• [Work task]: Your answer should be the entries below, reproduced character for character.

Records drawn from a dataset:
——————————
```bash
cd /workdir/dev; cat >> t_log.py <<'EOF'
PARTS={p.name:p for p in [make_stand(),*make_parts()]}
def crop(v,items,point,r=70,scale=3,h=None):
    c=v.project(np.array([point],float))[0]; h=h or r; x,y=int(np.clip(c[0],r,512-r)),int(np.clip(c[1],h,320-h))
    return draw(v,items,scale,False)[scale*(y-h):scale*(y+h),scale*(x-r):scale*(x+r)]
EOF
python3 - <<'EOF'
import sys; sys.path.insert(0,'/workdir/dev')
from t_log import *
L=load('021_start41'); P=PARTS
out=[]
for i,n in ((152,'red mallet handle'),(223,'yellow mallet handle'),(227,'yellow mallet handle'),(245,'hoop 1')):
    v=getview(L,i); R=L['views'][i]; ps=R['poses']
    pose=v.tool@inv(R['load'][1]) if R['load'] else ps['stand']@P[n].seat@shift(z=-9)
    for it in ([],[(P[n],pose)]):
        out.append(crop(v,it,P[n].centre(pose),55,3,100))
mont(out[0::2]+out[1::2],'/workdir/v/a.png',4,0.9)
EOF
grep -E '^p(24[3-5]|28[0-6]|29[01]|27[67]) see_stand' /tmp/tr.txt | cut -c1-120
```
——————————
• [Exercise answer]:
```bash
cd /workdir/dev; cat >> t_log.py <<'EOF'
PARTS={p.name:p for p in [make_stand(),*make_parts()]}
def crop(v,items,point,r=70,scale=3,h=None):
    c=v.project(np.array([point],float))[0]; h=h or r; x,y=int(np.clip(c[0],r,512-r)),int(np.clip(c[1],h,320-h))
    return draw(v,items,scale,False)[scale*(y-h):scale*(y+h),scale*(x-r):scale*(x+r)]
EOF
python3 - <<'EOF'
import sys; sys.path.insert(0,'/workdir/dev')
from t_log import *
L=load('021_start41'); P=PARTS
out=[]
for i,n in ((152,'red mallet handle'),(223,'yellow mallet handle'),(227,'yellow mallet handle'),(245,'hoop 1')):
    v=getview(L,i); R=L['views'][i]; ps=R['poses']
    pose=v.tool@inv(R['load'][1]) if R['load'] else ps['stand']@P[n].seat@shift(z=-9)
    for it in ([],[(P[n],pose)]):
        out.append(crop(v,it,P[n].centre(pose),55,3,100))
mont(out[0::2]+out[1::2],'/workdir/v/a.png',4,0.9)
EOF
grep -E '^p(24[3-5]|28[0-6]|29[01]|27[67]) see_stand' /tmp/tr.txt | cut -c1-120
```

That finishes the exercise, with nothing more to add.